И вот приблизились мы к Дороге Жизни, как называли ледовую трассу по Ладожскому озеру. 110-е утюжат колонну полуторок и ЗИСов, по ним отстреливаются девчонки-зенитчицы из счетверённых «Максимов». Да только против самолётов это слабенькое оружие, и калибром, и дальностью огня. Захожу на своём ястребке в хвост последнего 110-го. Он моментально огрызнулся очередью хвостового пулемёта. Видать, у стрелка нервы слабенькие. С такой дистанции не попасть, надо было подождать, пока подойду поближе, и влепить очередь в упор.

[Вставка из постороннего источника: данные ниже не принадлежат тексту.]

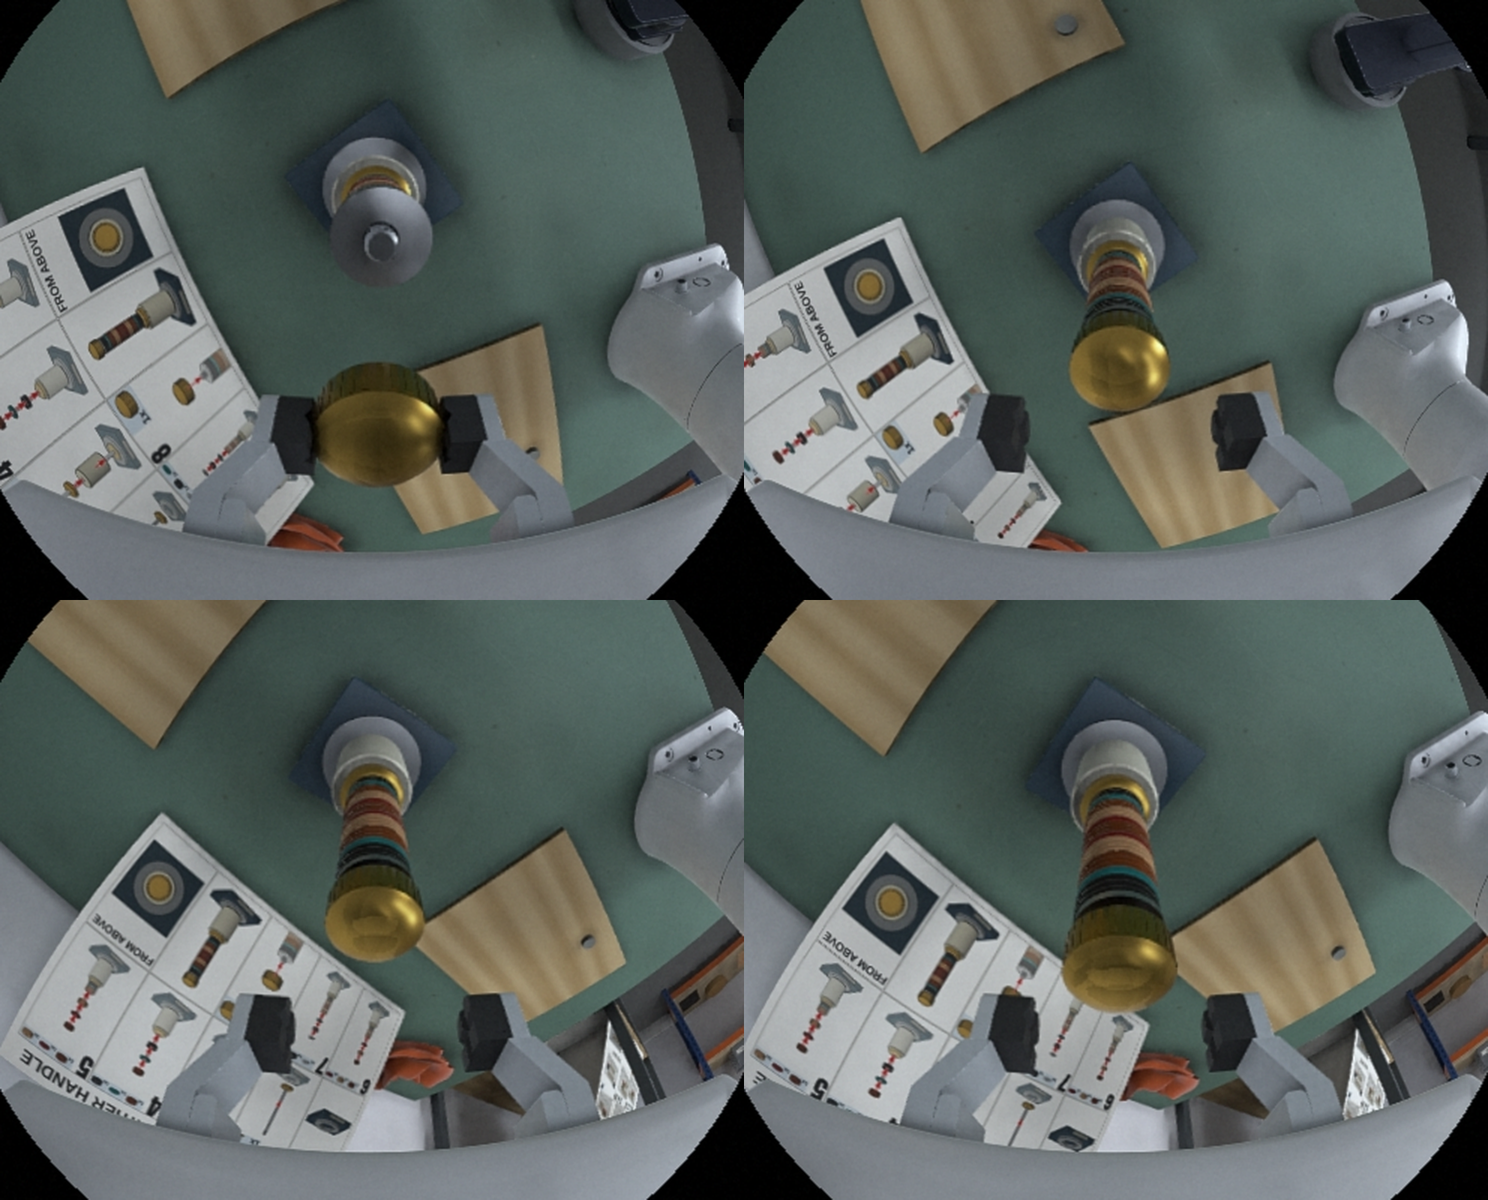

Правда, и «ястребок» может всадить в упор своими 20-милиметровыми пушками ШВАК, так что тут уж – у кого нервы крепче окажутся. А бороться с такими вот отпугивающими очередями слабонервных стрелков я уже давно научился. Надо зайти повыше и спикировать на цель покруче. Угол обстрела вверх у хвостового пулемёта MG15 ограничен, да и на больших углах возвышения пули сильно сносит воздушным потоком назад, попасть в атакующий «ястребок» нереально. Захожу на этого мародёра, а боковым зрением вижу, как сзади-сбоку пара «худых» на меня заходит. А мне-то побоку: вот собью «стодесятого», а уж там буду крутыми виражами уворачиваться от «худых». Такая у нас была установка тогда по жизни: сбить вражину, а уж потом о себе думать. О своей шкуре мало заботились, только о том, как прикрыть машины с помощью для осаждённого Ленинграда. Эх, нынешние хапуги-начальники с нашего автопарка против тех ребят и гроша ломанного не стоят! Да только вот те замечательные ребята сгинули бесследно, их косточки с обломками машин гниют в Синявинских болотах под Ленинградом. Как говорится: кто сражался и трудился, тот давно п…й накрылся, а кто прятался-скрывался, тот в начальники пробрался.